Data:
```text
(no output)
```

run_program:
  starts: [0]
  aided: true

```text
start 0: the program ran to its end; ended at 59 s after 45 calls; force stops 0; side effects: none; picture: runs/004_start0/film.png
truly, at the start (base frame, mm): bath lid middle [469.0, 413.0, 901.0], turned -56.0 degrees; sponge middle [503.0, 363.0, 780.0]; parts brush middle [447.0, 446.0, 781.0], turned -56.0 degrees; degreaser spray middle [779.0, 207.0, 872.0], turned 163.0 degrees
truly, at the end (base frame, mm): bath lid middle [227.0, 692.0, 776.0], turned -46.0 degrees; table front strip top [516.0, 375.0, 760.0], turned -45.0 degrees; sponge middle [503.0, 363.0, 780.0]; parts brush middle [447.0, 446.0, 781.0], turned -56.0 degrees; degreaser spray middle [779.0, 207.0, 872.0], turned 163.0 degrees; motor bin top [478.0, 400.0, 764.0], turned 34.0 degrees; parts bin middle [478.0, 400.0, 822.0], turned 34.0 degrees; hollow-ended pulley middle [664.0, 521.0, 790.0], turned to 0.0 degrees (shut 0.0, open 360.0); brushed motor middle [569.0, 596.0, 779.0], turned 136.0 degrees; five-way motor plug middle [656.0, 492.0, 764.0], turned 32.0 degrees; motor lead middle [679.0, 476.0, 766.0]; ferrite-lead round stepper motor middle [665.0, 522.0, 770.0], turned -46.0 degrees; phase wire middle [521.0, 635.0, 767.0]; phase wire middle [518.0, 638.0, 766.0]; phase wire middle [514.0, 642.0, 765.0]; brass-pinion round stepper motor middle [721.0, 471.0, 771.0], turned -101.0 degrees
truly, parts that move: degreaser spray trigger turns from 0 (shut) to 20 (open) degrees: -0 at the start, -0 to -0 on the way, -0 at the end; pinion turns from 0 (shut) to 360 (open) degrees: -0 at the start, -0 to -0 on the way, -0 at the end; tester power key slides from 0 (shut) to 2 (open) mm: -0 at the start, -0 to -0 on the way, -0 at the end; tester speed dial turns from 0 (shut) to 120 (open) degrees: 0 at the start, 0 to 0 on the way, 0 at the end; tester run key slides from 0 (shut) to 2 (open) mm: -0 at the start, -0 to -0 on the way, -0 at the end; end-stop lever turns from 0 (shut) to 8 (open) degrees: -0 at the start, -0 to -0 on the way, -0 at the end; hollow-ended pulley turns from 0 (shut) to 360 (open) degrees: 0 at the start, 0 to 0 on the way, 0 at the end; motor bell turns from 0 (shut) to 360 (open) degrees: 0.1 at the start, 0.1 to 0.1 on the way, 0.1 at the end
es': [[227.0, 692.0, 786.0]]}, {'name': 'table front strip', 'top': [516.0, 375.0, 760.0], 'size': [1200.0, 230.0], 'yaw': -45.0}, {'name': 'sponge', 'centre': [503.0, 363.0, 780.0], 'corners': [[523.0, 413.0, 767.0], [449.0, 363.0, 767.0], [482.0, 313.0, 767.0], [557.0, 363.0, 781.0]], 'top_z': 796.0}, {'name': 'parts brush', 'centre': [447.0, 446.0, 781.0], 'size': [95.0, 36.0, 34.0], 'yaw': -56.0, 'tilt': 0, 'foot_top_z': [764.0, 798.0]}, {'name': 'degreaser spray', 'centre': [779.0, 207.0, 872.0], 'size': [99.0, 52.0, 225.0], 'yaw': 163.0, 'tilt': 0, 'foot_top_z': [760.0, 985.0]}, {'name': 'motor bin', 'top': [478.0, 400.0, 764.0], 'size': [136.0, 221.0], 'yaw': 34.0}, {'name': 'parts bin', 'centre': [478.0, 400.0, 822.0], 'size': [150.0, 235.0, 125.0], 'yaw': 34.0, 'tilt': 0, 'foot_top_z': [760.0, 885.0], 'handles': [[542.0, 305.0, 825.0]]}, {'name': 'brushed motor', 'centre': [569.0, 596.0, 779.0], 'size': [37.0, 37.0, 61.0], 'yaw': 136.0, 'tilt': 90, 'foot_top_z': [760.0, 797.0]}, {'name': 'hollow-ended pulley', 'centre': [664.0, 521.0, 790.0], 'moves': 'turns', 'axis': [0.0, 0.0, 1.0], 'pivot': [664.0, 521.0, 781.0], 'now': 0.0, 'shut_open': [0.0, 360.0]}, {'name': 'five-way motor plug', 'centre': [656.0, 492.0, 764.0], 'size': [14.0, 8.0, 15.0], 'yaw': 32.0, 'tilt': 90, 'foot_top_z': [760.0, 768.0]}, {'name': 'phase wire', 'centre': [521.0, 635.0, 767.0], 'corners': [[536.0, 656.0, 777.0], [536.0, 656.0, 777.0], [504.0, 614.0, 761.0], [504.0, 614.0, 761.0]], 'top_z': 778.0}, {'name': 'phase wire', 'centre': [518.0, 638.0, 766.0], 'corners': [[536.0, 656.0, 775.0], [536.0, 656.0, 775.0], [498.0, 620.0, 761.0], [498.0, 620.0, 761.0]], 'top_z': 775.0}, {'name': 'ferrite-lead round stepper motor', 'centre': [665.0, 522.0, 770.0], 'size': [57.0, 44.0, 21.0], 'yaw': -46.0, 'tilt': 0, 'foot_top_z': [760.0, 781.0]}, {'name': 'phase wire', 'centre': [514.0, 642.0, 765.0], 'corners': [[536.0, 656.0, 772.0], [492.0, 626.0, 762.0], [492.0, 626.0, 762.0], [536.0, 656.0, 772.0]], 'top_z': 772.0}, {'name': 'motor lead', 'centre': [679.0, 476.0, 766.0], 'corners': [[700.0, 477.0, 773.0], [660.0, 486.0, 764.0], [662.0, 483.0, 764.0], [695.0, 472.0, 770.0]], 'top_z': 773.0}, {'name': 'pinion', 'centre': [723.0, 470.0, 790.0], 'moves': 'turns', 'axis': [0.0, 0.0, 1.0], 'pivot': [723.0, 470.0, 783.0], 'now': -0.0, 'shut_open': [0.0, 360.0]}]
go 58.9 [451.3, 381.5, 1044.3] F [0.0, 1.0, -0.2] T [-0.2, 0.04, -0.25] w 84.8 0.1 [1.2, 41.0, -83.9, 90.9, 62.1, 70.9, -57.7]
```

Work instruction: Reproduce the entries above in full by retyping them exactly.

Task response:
```text
(no output)
```

run_program:
  starts: [0]
  aided: true

```text
start 0: the program ran to its end; ended at 59 s after 45 calls; force stops 0; side effects: none; picture: runs/004_start0/film.png
truly, at the start (base frame, mm): bath lid middle [469.0, 413.0, 901.0], turned -56.0 degrees; sponge middle [503.0, 363.0, 780.0]; parts brush middle [447.0, 446.0, 781.0], turned -56.0 degrees; degreaser spray middle [779.0, 207.0, 872.0], turned 163.0 degrees
truly, at the end (base frame, mm): bath lid middle [227.0, 692.0, 776.0], turned -46.0 degrees; table front strip top [516.0, 375.0, 760.0], turned -45.0 degrees; sponge middle [503.0, 363.0, 780.0]; parts brush middle [447.0, 446.0, 781.0], turned -56.0 degrees; degreaser spray middle [779.0, 207.0, 872.0], turned 163.0 degrees; motor bin top [478.0, 400.0, 764.0], turned 34.0 degrees; parts bin middle [478.0, 400.0, 822.0], turned 34.0 degrees; hollow-ended pulley middle [664.0, 521.0, 790.0], turned to 0.0 degrees (shut 0.0, open 360.0); brushed motor middle [569.0, 596.0, 779.0], turned 136.0 degrees; five-way motor plug middle [656.0, 492.0, 764.0], turned 32.0 degrees; motor lead middle [679.0, 476.0, 766.0]; ferrite-lead round stepper motor middle [665.0, 522.0, 770.0], turned -46.0 degrees; phase wire middle [521.0, 635.0, 767.0]; phase wire middle [518.0, 638.0, 766.0]; phase wire middle [514.0, 642.0, 765.0]; brass-pinion round stepper motor middle [721.0, 471.0, 771.0], turned -101.0 degrees
truly, parts that move: degreaser spray trigger turns from 0 (shut) to 20 (open) degrees: -0 at the start, -0 to -0 on the way, -0 at the end; pinion turns from 0 (shut) to 360 (open) degrees: -0 at the start, -0 to -0 on the way, -0 at the end; tester power key slides from 0 (shut) to 2 (open) mm: -0 at the start, -0 to -0 on the way, -0 at the end; tester speed dial turns from 0 (shut) to 120 (open) degrees: 0 at the start, 0 to 0 on the way, 0 at the end; tester run key slides from 0 (shut) to 2 (open) mm: -0 at the start, -0 to -0 on the way, -0 at the end; end-stop lever turns from 0 (shut) to 8 (open) degrees: -0 at the start, -0 to -0 on the way, -0 at the end; hollow-ended pulley turns from 0 (shut) to 360 (open) degrees: 0 at the start, 0 to 0 on the way, 0 at the end; motor bell turns from 0 (shut) to 360 (open) degrees: 0.1 at the start, 0.1 to 0.1 on the way, 0.1 at the end
es': [[227.0, 692.0, 786.0]]}, {'name': 'table front strip', 'top': [516.0, 375.0, 760.0], 'size': [1200.0, 230.0], 'yaw': -45.0}, {'name': 'sponge', 'centre': [503.0, 363.0, 780.0], 'corners': [[523.0, 413.0, 767.0], [449.0, 363.0, 767.0], [482.0, 313.0, 767.0], [557.0, 363.0, 781.0]], 'top_z': 796.0}, {'name': 'parts brush', 'centre': [447.0, 446.0, 781.0], 'size': [95.0, 36.0, 34.0], 'yaw': -56.0, 'tilt': 0, 'foot_top_z': [764.0, 798.0]}, {'name': 'degreaser spray', 'centre': [779.0, 207.0, 872.0], 'size': [99.0, 52.0, 225.0], 'yaw': 163.0, 'tilt': 0, 'foot_top_z': [760.0, 985.0]}, {'name': 'motor bin', 'top': [478.0, 400.0, 764.0], 'size': [136.0, 221.0], 'yaw': 34.0}, {'name': 'parts bin', 'centre': [478.0, 400.0, 822.0], 'size': [150.0, 235.0, 125.0], 'yaw': 34.0, 'tilt': 0, 'foot_top_z': [760.0, 885.0], 'handles': [[542.0, 305.0, 825.0]]}, {'name': 'brushed motor', 'centre': [569.0, 596.0, 779.0], 'size': [37.0, 37.0, 61.0], 'yaw': 136.0, 'tilt': 90, 'foot_top_z': [760.0, 797.0]}, {'name': 'hollow-ended pulley', 'centre': [664.0, 521.0, 790.0], 'moves': 'turns', 'axis': [0.0, 0.0, 1.0], 'pivot': [664.0, 521.0, 781.0], 'now': 0.0, 'shut_open': [0.0, 360.0]}, {'name': 'five-way motor plug', 'centre': [656.0, 492.0, 764.0], 'size': [14.0, 8.0, 15.0], 'yaw': 32.0, 'tilt': 90, 'foot_top_z': [760.0, 768.0]}, {'name': 'phase wire', 'centre': [521.0, 635.0, 767.0], 'corners': [[536.0, 656.0, 777.0], [536.0, 656.0, 777.0], [504.0, 614.0, 761.0], [504.0, 614.0, 761.0]], 'top_z': 778.0}, {'name': 'phase wire', 'centre': [518.0, 638.0, 766.0], 'corners': [[536.0, 656.0, 775.0], [536.0, 656.0, 775.0], [498.0, 620.0, 761.0], [498.0, 620.0, 761.0]], 'top_z': 775.0}, {'name': 'ferrite-lead round stepper motor', 'centre': [665.0, 522.0, 770.0], 'size': [57.0, 44.0, 21.0], 'yaw': -46.0, 'tilt': 0, 'foot_top_z': [760.0, 781.0]}, {'name': 'phase wire', 'centre': [514.0, 642.0, 765.0], 'corners': [[536.0, 656.0, 772.0], [492.0, 626.0, 762.0], [492.0, 626.0, 762.0], [536.0, 656.0, 772.0]], 'top_z': 772.0}, {'name': 'motor lead', 'centre': [679.0, 476.0, 766.0], 'corners': [[700.0, 477.0, 773.0], [660.0, 486.0, 764.0], [662.0, 483.0, 764.0], [695.0, 472.0, 770.0]], 'top_z': 773.0}, {'name': 'pinion', 'centre': [723.0, 470.0, 790.0], 'moves': 'turns', 'axis': [0.0, 0.0, 1.0], 'pivot': [723.0, 470.0, 783.0], 'now': -0.0, 'shut_open': [0.0, 360.0]}]
go 58.9 [451.3, 381.5, 1044.3] F [0.0, 1.0, -0.2] T [-0.2, 0.04, -0.25] w 84.8 0.1 [1.2, 41.0, -83.9, 90.9, 62.1, 70.9, -57.7]
```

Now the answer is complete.